1. Let the Great World Spin – Colum McCann
I like to be alone in my choices, but this one intersects with Amazon's choice for Book of the Year. One of those books where you hold your breath and hope it continues forever. If you didn't know better, you'd swear in wasn't fiction. My review:
2. The Girl Who Played With Fire – Stieg Larsson
A dark thriller, the second in the Millennium Trilogy. You either love these books or hate them (The Girl With the Dragon Tattoo was my favorite book of 2008). Not for those who prefer NOT to read about sex, misogny, violence.
http://www.epinions.com/review/Book_The_Girl_Who_Played_With_Fire_Stieg_Larsson/content_498010656388
3. The Siege – Stephen White
I've read his series for years, but this book transcends all his prior work. My review:
4. The Spare Room – Helen Garner
Not for everyone, it is ifinitely saddening. Raw and emotional, a tale of when friendship begins, and when it ends.

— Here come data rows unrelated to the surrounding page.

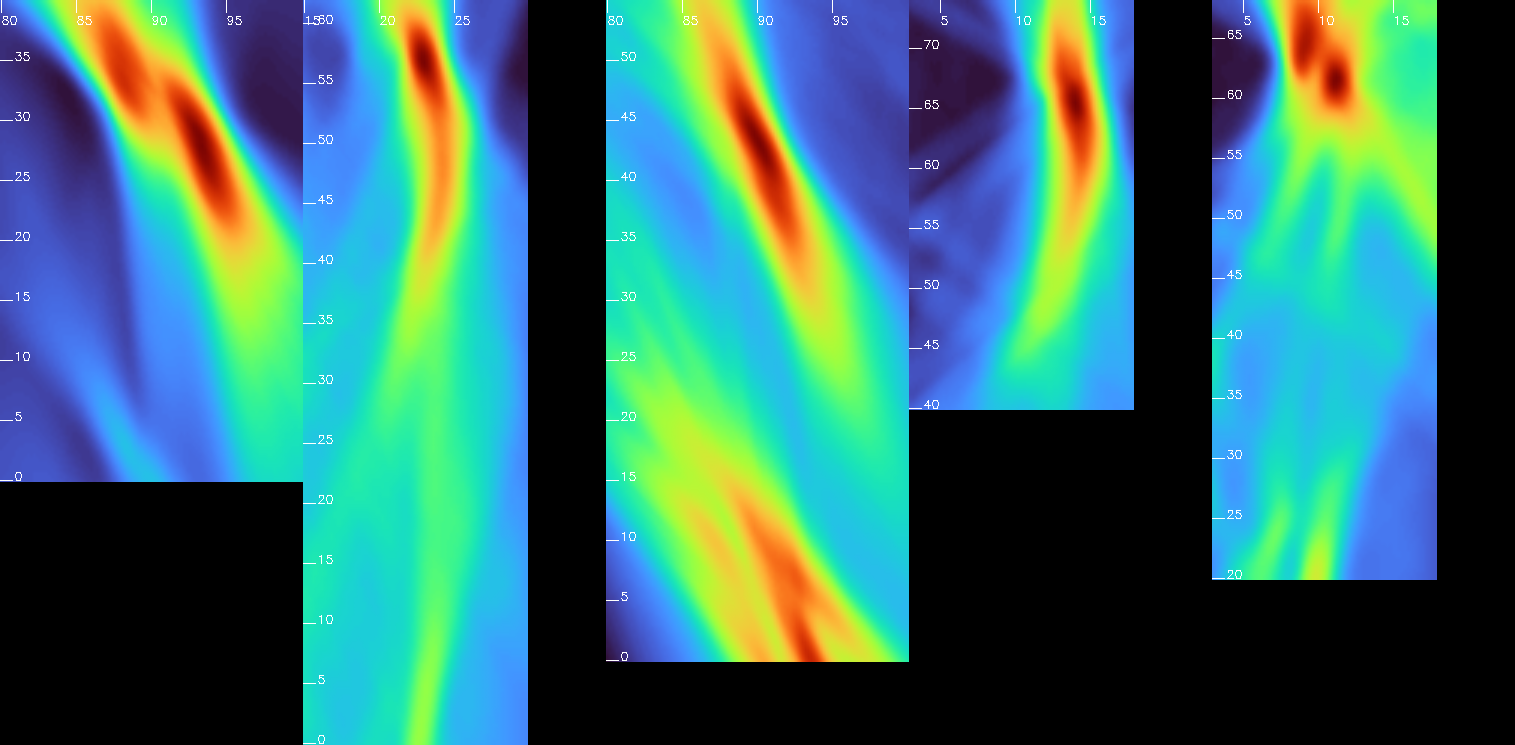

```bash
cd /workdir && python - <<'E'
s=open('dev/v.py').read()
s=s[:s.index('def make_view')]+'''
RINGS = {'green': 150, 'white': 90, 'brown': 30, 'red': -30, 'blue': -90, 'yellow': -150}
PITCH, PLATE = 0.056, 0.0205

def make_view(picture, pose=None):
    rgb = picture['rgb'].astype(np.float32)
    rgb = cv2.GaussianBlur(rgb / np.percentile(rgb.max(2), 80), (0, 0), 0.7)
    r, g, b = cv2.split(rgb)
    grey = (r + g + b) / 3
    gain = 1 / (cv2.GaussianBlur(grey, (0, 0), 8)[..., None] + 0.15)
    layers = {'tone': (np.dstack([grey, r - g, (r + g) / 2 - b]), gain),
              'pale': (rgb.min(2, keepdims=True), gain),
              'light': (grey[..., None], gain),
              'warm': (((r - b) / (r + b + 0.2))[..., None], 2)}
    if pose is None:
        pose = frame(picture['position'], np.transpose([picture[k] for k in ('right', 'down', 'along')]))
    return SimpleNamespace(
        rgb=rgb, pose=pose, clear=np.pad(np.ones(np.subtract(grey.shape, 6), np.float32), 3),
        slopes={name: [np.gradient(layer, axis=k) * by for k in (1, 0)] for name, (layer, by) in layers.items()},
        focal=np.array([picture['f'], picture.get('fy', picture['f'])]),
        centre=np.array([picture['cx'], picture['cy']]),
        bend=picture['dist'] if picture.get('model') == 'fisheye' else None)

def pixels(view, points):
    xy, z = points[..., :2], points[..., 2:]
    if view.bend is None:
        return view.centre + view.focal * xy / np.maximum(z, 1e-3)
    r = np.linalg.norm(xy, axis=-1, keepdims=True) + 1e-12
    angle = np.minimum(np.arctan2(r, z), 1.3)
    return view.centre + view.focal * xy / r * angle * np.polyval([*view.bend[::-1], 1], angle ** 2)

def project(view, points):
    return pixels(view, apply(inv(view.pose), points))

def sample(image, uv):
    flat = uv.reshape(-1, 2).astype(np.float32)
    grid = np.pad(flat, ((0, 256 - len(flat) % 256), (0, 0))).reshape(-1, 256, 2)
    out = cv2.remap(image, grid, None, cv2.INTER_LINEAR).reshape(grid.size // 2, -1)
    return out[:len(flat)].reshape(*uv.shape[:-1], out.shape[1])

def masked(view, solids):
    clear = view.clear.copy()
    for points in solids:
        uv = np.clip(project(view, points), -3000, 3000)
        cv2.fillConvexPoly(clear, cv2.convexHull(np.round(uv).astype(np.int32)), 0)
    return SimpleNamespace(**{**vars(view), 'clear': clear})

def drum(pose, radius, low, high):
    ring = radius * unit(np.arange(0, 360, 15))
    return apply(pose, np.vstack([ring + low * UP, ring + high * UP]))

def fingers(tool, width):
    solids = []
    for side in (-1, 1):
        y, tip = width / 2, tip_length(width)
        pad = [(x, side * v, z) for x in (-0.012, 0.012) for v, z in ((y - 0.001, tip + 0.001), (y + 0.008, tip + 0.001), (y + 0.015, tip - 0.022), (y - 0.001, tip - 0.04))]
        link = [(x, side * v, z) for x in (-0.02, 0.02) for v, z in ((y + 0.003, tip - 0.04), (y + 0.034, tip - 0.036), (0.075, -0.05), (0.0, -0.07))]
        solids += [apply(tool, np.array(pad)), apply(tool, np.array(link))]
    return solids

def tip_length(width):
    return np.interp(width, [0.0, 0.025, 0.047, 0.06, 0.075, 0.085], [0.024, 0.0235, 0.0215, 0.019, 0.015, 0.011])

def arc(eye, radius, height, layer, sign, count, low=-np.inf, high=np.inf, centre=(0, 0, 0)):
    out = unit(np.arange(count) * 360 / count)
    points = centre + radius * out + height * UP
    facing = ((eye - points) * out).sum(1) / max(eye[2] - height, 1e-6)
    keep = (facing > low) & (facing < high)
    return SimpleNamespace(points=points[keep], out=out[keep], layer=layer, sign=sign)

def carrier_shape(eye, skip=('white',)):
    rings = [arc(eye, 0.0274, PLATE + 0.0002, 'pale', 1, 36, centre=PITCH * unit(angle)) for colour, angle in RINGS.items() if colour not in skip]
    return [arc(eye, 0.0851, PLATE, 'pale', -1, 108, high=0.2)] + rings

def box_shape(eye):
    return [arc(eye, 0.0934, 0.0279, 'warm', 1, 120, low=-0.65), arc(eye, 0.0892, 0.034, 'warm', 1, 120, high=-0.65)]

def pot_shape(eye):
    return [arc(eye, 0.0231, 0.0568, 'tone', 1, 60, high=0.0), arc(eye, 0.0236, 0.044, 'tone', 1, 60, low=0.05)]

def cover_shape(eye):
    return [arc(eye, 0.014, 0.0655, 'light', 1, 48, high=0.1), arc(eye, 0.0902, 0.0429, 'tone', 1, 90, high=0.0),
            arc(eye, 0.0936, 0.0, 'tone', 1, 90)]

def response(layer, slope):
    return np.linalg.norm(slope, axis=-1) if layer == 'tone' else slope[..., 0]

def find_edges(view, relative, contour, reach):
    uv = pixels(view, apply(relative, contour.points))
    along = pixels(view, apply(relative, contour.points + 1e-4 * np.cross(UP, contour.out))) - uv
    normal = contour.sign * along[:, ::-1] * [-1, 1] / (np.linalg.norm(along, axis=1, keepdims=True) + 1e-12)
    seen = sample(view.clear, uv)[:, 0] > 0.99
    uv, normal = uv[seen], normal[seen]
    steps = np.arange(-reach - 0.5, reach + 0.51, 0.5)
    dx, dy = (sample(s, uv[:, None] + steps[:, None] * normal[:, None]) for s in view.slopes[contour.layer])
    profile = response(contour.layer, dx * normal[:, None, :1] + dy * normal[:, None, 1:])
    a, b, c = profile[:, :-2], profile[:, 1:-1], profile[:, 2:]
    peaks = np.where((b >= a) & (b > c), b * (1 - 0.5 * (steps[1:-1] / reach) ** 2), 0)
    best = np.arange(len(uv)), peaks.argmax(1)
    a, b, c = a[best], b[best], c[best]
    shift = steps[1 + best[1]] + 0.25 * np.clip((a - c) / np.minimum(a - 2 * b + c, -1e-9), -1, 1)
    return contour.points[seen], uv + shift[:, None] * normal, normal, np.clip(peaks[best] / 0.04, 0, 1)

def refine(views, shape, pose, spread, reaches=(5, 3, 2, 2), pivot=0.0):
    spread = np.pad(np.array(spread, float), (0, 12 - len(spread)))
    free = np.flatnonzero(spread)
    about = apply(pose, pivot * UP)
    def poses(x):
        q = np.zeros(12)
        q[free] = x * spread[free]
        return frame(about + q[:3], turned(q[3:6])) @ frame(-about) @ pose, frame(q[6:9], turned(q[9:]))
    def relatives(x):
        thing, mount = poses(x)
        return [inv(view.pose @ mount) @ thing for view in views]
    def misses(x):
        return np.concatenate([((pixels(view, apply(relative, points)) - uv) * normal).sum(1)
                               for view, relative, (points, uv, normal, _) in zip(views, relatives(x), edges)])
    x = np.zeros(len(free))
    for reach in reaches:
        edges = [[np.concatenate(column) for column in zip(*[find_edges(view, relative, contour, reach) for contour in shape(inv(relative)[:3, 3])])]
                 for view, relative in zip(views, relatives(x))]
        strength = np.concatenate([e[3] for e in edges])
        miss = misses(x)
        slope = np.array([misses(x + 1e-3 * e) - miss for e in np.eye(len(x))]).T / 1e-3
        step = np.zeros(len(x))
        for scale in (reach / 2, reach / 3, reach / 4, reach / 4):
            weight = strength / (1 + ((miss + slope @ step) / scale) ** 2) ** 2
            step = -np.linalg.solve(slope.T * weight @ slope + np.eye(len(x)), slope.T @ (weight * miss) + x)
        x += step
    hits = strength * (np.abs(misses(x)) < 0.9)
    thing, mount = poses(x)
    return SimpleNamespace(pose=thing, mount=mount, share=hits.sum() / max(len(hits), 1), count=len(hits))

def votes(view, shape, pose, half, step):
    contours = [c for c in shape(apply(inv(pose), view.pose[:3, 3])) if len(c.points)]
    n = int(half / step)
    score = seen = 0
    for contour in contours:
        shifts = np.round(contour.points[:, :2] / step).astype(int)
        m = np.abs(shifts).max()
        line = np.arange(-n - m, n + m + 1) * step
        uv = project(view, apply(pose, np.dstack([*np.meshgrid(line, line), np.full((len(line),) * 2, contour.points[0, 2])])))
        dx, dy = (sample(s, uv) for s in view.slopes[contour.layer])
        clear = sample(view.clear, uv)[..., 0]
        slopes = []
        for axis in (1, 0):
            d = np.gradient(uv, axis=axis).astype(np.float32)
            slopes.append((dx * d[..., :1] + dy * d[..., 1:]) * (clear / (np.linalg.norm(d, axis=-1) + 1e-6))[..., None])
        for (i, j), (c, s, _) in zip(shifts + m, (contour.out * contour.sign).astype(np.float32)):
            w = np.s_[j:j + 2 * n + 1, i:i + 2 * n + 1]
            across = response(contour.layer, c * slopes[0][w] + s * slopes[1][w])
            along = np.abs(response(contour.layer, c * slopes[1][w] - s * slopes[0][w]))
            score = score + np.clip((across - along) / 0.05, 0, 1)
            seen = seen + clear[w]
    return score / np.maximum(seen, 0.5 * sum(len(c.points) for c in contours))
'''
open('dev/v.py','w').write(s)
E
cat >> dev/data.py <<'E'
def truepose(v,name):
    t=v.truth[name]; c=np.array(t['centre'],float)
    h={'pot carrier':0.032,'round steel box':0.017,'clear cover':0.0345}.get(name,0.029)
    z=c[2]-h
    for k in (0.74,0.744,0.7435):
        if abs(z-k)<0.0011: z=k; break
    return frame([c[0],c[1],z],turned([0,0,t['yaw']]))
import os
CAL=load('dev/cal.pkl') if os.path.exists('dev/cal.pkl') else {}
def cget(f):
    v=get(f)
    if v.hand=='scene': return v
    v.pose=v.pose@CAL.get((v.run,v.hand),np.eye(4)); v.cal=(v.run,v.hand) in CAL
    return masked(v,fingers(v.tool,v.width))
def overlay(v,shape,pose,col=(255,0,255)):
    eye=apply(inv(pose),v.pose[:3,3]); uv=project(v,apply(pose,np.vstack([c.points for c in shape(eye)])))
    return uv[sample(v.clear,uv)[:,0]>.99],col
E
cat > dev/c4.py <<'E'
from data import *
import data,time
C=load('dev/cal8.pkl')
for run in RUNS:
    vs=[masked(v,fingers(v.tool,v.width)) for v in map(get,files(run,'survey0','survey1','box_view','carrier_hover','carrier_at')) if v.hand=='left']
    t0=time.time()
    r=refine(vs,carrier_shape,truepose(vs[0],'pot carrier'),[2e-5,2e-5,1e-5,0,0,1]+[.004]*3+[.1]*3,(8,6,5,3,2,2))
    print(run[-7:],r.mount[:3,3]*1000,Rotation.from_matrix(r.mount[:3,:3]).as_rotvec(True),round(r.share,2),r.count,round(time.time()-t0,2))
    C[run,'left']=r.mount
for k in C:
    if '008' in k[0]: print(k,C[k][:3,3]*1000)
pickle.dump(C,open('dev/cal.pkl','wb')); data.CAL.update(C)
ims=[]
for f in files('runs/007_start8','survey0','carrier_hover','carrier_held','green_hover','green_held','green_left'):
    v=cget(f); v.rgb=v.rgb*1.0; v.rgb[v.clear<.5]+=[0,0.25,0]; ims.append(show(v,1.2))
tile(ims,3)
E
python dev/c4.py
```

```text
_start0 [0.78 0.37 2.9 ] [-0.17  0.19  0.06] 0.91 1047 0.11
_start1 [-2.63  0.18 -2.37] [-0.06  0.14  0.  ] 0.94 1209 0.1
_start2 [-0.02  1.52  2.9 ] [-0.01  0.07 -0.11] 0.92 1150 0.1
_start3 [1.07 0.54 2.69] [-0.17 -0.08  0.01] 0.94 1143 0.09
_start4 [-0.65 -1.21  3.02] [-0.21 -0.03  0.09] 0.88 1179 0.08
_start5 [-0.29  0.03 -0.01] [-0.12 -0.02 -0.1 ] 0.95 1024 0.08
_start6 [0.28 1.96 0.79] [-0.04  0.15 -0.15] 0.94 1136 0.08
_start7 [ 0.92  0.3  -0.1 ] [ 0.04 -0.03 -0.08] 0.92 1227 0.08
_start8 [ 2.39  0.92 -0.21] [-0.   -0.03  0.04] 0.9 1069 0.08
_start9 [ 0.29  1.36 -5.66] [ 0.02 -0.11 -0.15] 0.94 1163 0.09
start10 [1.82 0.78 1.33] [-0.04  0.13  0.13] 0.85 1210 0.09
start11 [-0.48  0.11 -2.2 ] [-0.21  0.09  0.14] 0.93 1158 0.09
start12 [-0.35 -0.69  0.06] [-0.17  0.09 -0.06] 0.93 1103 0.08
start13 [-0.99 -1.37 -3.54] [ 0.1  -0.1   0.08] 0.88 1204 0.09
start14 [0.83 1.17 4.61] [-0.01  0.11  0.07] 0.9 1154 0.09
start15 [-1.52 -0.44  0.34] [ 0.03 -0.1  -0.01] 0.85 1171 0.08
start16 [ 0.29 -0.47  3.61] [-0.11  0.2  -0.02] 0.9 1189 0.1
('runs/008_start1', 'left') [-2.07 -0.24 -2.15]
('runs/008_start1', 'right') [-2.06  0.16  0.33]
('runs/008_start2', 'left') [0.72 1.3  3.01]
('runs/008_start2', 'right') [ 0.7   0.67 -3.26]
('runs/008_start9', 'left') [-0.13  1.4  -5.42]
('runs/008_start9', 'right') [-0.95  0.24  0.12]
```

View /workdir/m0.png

5. Wolf Hall - Hilary Mantel
I haven't reviewed it yet, but the triumphant novel about the relationship between Henry VIII and his advisor, Thomas Cromwell, never failed to entertain.
6. Honolulu – A Brennert
I am swept away by Alan Brennert's looks at the history of Hawaii from the standpoint of his fictional heroines. Every bit as good, maybe better, than his first, Molok'ai.
7. Columbine – Dave Cullen
I waited all year to obtain this and read it, and read it in the closing days of 2009. Would that I had not waited. A remarkable look at the "why's?" behind the events of that April day in 1999.
8. Day After Night – Anita Diamant
Few authors get in women's heads the way Diamant (author: The Red Tent) does. In this, her latest, she examines women refugees in British held Palestine in the wake of WWII.
9. The Anthologist – Baker
Baker's touching story about a writer of poetry who attempts to put his love for verse under a microscope.
10. Love and Summer – William Trevor
A fictional affair in mid-life stage. A quiet passion in a small town. A heartbreak, folded between the wondrous pages of Trevor's novel.
Honorable mention:
Alphabet Juice: The Energies, Gists, and Spirits of Letters, Words, and Combinations Thereof; Their Roots, Bones, Innards, Piths, Pips, and Secret Parts, ... With Examples of Their Usage Foul and Savory.... by Roy Blount
Roy Blount is perhaps the most charming "humorist" in America today. I've enjoyed his stints on NPR, but with this book he crosses the line between humor and genius. If you love words, if you revel in words, run, don't walk to buy this book and enjoy little slices of it every day.
So much fun!
3 comments:
An interesting collection. We only have the Diamant in common, but the Larsson is in my TBR stack for the near future.
You have me curious about your first selection. I need to read more about it....
Kel...
The beauty of McCann's book, for me... was that I lived through the event; and had forgotten it in my feeble brain. What a revelation to discover it again!
quid
Cullen , who first reported on the story for the online magazine Salon, acknowledges in the book's source notes that thoughts he attributes to Klebold and Harris are conjecture gleaned from the record the pair left behind.
Jeff Kass takes a more straightforward approach in "Columbine: A True Crime Story," working backward from the events of the fateful day.
The Denver Post
Mr. Cullen insists that the killers enjoyed "far more friends than the average adolescent," with Harris in particular being a regular Casanova who "on the ultimate high school scorecard . . . outscored much of the football team." The author's footnotes do not reveal how he knows this; when I asked him about it while preparing this review, Mr. Cullen said he did not necessarily mean to imply that Harris was sexually active. But what else would such words mean?
"Eric and Dylan never had any girlfriends," the more sober Mr. Kass writes, and were "probably virgins upon death."